Raicharan n’avait guère envie de patauger dans la boue pour aller cueillir des fleurs. Il se hâta donc de désigner du doigt une autre direction.
— Regarde, s’écria-t-il, regarde cet oiseau là-bas : il vole ! Ah, non, maintenant il est parti ! Viens, petit oiseau, viens !
Et il se mit à pousser la charrette à bras, vite, très vite, tout en continuant à marmonner des choses de ce genre.
Mais il était vain de tenter de détourner, au moyen d’une ruse aussi grossière, l’attention d’un garçon né pour être juge – d’autant qu’il n’y avait rien alentour qui pût le retenir, et que le subterfuge des oiseaux imaginaires risquait fort de ne pas marcher bien longtemps.
— Bon, d’accord, finit par dire Raicharan, tu restes assis dans la charrette et je vais cueillir les fleurs. Mais sois un bon garçon et ne t’approche pas de l’eau.
Et, retroussant son dhoti au-dessus du genou, il se dirigea vers le kadamba.
Bien entendu, l’interdiction formelle qui lui avait été faite eut pour effet d’attirer invinciblement vers l’eau le petit garçon, qui en oublia les fleurs de kadamba. Il la regarda : elle roulait ses flots rapides et ruisselait avec un bruit argentin ; il avait l’impression de voir mille et une vaguelettes s’enfuir avec une joyeuse malice en un lieu interdit, hors de portée de quelque puissant Raicharan.

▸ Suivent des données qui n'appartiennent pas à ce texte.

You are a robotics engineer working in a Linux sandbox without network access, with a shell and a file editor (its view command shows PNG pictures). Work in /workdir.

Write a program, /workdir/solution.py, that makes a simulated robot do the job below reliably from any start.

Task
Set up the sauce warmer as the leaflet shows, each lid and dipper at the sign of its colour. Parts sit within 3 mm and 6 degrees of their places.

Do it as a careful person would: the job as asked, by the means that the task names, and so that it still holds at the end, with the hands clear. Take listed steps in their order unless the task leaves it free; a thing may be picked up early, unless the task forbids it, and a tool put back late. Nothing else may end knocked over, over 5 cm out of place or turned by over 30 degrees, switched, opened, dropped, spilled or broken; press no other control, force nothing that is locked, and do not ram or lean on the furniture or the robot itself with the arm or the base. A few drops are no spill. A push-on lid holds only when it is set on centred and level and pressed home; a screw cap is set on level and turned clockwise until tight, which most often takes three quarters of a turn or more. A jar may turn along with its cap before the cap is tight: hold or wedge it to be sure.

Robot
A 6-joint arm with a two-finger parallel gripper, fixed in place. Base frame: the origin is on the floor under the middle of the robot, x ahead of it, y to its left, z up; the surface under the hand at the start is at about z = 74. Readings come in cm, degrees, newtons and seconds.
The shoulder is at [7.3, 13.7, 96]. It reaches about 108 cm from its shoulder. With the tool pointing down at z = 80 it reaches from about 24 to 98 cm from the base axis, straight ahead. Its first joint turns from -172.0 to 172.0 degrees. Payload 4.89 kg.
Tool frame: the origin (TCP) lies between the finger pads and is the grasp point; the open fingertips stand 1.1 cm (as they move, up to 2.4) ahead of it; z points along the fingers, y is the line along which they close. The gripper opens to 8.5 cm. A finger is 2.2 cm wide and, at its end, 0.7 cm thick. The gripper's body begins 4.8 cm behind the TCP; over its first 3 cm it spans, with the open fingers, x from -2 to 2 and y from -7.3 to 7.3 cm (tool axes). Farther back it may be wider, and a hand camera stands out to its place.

Quoi de plus excitant pour l’enfant que leur espiègle exemple ? Le voilà donc qui descend doucement de la charrette et s’avance vers l’eau. Puis, s’emparant d’un long roseau en guise de canne à pêche, il se penche en avant et fait mine de pêcher à la ligne. Dans son doux langage inarticulé, l’onde semblait l’inviter à se joindre au jeu des vagues.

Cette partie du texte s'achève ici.